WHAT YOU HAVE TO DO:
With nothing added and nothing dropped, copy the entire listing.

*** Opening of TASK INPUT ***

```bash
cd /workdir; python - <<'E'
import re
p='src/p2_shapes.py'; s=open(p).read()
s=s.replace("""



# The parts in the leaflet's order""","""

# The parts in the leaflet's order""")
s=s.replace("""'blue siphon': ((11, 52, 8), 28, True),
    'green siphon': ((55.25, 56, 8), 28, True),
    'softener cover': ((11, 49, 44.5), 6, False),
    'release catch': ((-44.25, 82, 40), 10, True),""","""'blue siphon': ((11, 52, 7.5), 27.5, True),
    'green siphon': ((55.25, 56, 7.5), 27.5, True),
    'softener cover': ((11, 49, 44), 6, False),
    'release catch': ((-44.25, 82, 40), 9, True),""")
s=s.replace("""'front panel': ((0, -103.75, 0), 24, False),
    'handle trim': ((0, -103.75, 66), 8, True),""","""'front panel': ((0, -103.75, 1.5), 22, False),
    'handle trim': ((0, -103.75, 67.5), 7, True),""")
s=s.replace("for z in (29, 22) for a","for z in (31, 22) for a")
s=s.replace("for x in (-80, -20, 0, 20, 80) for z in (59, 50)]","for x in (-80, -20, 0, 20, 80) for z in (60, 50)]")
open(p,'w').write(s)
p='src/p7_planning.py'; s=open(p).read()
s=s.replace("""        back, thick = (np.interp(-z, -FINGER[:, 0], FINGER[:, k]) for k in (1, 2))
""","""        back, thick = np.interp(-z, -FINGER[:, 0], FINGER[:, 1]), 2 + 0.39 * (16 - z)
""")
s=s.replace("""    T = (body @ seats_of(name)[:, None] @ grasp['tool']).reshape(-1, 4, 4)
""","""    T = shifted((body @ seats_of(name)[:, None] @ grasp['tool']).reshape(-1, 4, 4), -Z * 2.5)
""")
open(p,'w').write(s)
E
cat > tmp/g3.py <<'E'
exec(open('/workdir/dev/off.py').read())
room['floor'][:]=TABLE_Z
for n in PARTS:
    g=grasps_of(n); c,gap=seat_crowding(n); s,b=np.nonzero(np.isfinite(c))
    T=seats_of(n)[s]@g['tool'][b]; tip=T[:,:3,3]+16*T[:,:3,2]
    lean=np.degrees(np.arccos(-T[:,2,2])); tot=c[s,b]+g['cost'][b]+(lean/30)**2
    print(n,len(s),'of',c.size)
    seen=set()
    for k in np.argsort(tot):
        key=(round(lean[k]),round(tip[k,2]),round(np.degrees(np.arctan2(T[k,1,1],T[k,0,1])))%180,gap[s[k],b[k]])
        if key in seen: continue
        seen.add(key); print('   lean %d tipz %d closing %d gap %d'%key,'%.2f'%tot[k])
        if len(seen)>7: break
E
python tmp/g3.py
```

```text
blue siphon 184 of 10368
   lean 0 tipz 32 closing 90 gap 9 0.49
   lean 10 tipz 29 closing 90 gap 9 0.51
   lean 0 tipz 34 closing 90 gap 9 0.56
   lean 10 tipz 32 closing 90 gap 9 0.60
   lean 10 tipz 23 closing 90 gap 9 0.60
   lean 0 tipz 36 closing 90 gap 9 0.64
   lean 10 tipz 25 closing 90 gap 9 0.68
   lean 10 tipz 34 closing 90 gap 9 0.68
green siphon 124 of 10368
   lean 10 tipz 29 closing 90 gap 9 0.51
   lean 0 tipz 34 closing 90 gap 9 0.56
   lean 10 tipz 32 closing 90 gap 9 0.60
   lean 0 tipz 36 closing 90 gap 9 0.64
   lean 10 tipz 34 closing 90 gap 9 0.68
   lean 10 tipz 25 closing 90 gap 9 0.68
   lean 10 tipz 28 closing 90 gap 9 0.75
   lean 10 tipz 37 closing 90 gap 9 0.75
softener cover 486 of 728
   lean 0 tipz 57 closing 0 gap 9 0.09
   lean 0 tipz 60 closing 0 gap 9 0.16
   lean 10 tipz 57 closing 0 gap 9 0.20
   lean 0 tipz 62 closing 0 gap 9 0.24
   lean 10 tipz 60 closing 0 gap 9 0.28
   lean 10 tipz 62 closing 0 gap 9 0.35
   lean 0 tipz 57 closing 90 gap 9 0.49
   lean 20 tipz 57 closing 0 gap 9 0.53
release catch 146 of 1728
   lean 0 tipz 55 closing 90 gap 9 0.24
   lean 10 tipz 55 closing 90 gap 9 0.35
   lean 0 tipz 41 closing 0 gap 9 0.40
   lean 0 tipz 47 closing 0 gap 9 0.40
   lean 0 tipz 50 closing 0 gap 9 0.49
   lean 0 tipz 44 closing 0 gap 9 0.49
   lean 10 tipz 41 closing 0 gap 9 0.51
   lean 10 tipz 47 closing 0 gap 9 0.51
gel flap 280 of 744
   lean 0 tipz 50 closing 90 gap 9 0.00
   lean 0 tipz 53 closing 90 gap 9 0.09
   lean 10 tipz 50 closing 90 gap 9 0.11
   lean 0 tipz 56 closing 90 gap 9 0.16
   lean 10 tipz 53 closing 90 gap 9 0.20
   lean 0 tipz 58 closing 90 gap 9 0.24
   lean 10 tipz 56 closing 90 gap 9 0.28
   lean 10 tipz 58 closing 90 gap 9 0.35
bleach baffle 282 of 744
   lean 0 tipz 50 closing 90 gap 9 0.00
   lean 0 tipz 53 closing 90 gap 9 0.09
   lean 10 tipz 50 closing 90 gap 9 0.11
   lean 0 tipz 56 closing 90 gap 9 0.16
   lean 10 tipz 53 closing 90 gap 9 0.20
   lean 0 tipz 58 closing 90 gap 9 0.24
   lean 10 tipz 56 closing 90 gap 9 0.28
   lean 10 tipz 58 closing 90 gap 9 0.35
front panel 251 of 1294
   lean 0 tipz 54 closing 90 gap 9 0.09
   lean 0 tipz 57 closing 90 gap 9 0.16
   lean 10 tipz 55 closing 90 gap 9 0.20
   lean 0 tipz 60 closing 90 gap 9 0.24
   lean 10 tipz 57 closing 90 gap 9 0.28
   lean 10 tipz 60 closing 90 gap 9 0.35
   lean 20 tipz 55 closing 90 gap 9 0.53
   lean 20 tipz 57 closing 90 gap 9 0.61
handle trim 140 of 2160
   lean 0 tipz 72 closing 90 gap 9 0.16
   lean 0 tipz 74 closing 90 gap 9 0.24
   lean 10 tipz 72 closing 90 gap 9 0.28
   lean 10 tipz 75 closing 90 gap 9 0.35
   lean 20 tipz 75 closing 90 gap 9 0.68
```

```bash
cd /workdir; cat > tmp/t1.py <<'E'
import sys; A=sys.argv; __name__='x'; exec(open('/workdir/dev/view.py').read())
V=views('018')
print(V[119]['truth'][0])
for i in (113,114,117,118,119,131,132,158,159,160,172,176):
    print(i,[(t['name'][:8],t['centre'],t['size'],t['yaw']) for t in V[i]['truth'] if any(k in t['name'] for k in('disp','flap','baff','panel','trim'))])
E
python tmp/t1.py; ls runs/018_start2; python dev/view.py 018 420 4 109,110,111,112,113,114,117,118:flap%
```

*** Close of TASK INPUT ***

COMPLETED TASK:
```bash
cd /workdir; python - <<'E'
import re
p='src/p2_shapes.py'; s=open(p).read()
s=s.replace("""



# The parts in the leaflet's order""","""

# The parts in the leaflet's order""")
s=s.replace("""'blue siphon': ((11, 52, 8), 28, True),
    'green siphon': ((55.25, 56, 8), 28, True),
    'softener cover': ((11, 49, 44.5), 6, False),
    'release catch': ((-44.25, 82, 40), 10, True),""","""'blue siphon': ((11, 52, 7.5), 27.5, True),
    'green siphon': ((55.25, 56, 7.5), 27.5, True),
    'softener cover': ((11, 49, 44), 6, False),
    'release catch': ((-44.25, 82, 40), 9, True),""")
s=s.replace("""'front panel': ((0, -103.75, 0), 24, False),
    'handle trim': ((0, -103.75, 66), 8, True),""","""'front panel': ((0, -103.75, 1.5), 22, False),
    'handle trim': ((0, -103.75, 67.5), 7, True),""")
s=s.replace("for z in (29, 22) for a","for z in (31, 22) for a")
s=s.replace("for x in (-80, -20, 0, 20, 80) for z in (59, 50)]","for x in (-80, -20, 0, 20, 80) for z in (60, 50)]")
open(p,'w').write(s)
p='src/p7_planning.py'; s=open(p).read()
s=s.replace("""        back, thick = (np.interp(-z, -FINGER[:, 0], FINGER[:, k]) for k in (1, 2))
""","""        back, thick = np.interp(-z, -FINGER[:, 0], FINGER[:, 1]), 2 + 0.39 * (16 - z)
""")
s=s.replace("""    T = (body @ seats_of(name)[:, None] @ grasp['tool']).reshape(-1, 4, 4)
""","""    T = shifted((body @ seats_of(name)[:, None] @ grasp['tool']).reshape(-1, 4, 4), -Z * 2.5)
""")
open(p,'w').write(s)
E
cat > tmp/g3.py <<'E'
exec(open('/workdir/dev/off.py').read())
room['floor'][:]=TABLE_Z
for n in PARTS:
    g=grasps_of(n); c,gap=seat_crowding(n); s,b=np.nonzero(np.isfinite(c))
    T=seats_of(n)[s]@g['tool'][b]; tip=T[:,:3,3]+16*T[:,:3,2]
    lean=np.degrees(np.arccos(-T[:,2,2])); tot=c[s,b]+g['cost'][b]+(lean/30)**2
    print(n,len(s),'of',c.size)
    seen=set()
    for k in np.argsort(tot):
        key=(round(lean[k]),round(tip[k,2]),round(np.degrees(np.arctan2(T[k,1,1],T[k,0,1])))%180,gap[s[k],b[k]])
        if key in seen: continue
        seen.add(key); print('   lean %d tipz %d closing %d gap %d'%key,'%.2f'%tot[k])
        if len(seen)>7: break
E
python tmp/g3.py
```

```text
blue siphon 184 of 10368
   lean 0 tipz 32 closing 90 gap 9 0.49
   lean 10 tipz 29 closing 90 gap 9 0.51
   lean 0 tipz 34 closing 90 gap 9 0.56
   lean 10 tipz 32 closing 90 gap 9 0.60
   lean 10 tipz 23 closing 90 gap 9 0.60
   lean 0 tipz 36 closing 90 gap 9 0.64
   lean 10 tipz 25 closing 90 gap 9 0.68
   lean 10 tipz 34 closing 90 gap 9 0.68
green siphon 124 of 10368
   lean 10 tipz 29 closing 90 gap 9 0.51
   lean 0 tipz 34 closing 90 gap 9 0.56
   lean 10 tipz 32 closing 90 gap 9 0.60
   lean 0 tipz 36 closing 90 gap 9 0.64
   lean 10 tipz 34 closing 90 gap 9 0.68
   lean 10 tipz 25 closing 90 gap 9 0.68
   lean 10 tipz 28 closing 90 gap 9 0.75
   lean 10 tipz 37 closing 90 gap 9 0.75
softener cover 486 of 728
   lean 0 tipz 57 closing 0 gap 9 0.09
   lean 0 tipz 60 closing 0 gap 9 0.16
   lean 10 tipz 57 closing 0 gap 9 0.20
   lean 0 tipz 62 closing 0 gap 9 0.24
   lean 10 tipz 60 closing 0 gap 9 0.28
   lean 10 tipz 62 closing 0 gap 9 0.35
   lean 0 tipz 57 closing 90 gap 9 0.49
   lean 20 tipz 57 closing 0 gap 9 0.53
release catch 146 of 1728
   lean 0 tipz 55 closing 90 gap 9 0.24
   lean 10 tipz 55 closing 90 gap 9 0.35
   lean 0 tipz 41 closing 0 gap 9 0.40
   lean 0 tipz 47 closing 0 gap 9 0.40
   lean 0 tipz 50 closing 0 gap 9 0.49
   lean 0 tipz 44 closing 0 gap 9 0.49
   lean 10 tipz 41 closing 0 gap 9 0.51
   lean 10 tipz 47 closing 0 gap 9 0.51
gel flap 280 of 744
   lean 0 tipz 50 closing 90 gap 9 0.00
   lean 0 tipz 53 closing 90 gap 9 0.09
   lean 10 tipz 50 closing 90 gap 9 0.11
   lean 0 tipz 56 closing 90 gap 9 0.16
   lean 10 tipz 53 closing 90 gap 9 0.20
   lean 0 tipz 58 closing 90 gap 9 0.24
   lean 10 tipz 56 closing 90 gap 9 0.28
   lean 10 tipz 58 closing 90 gap 9 0.35
bleach baffle 282 of 744
   lean 0 tipz 50 closing 90 gap 9 0.00
   lean 0 tipz 53 closing 90 gap 9 0.09
   lean 10 tipz 50 closing 90 gap 9 0.11
   lean 0 tipz 56 closing 90 gap 9 0.16
   lean 10 tipz 53 closing 90 gap 9 0.20
   lean 0 tipz 58 closing 90 gap 9 0.24
   lean 10 tipz 56 closing 90 gap 9 0.28
   lean 10 tipz 58 closing 90 gap 9 0.35
front panel 251 of 1294
   lean 0 tipz 54 closing 90 gap 9 0.09
   lean 0 tipz 57 closing 90 gap 9 0.16
   lean 10 tipz 55 closing 90 gap 9 0.20
   lean 0 tipz 60 closing 90 gap 9 0.24
   lean 10 tipz 57 closing 90 gap 9 0.28
   lean 10 tipz 60 closing 90 gap 9 0.35
   lean 20 tipz 55 closing 90 gap 9 0.53
   lean 20 tipz 57 closing 90 gap 9 0.61
handle trim 140 of 2160
   lean 0 tipz 72 closing 90 gap 9 0.16
   lean 0 tipz 74 closing 90 gap 9 0.24
   lean 10 tipz 72 closing 90 gap 9 0.28
   lean 10 tipz 75 closing 90 gap 9 0.35
   lean 20 tipz 75 closing 90 gap 9 0.68
```

```bash
cd /workdir; cat > tmp/t1.py <<'E'
import sys; A=sys.argv; __name__='x'; exec(open('/workdir/dev/view.py').read())
V=views('018')
print(V[119]['truth'][0])
for i in (113,114,117,118,119,131,132,158,159,160,172,176):
    print(i,[(t['name'][:8],t['centre'],t['size'],t['yaw']) for t in V[i]['truth'] if any(k in t['name'] for k in('disp','flap','baff','panel','trim'))])
E
python tmp/t1.py; ls runs/018_start2; python dev/view.py 018 420 4 109,110,111,112,113,114,117,118:flap%
```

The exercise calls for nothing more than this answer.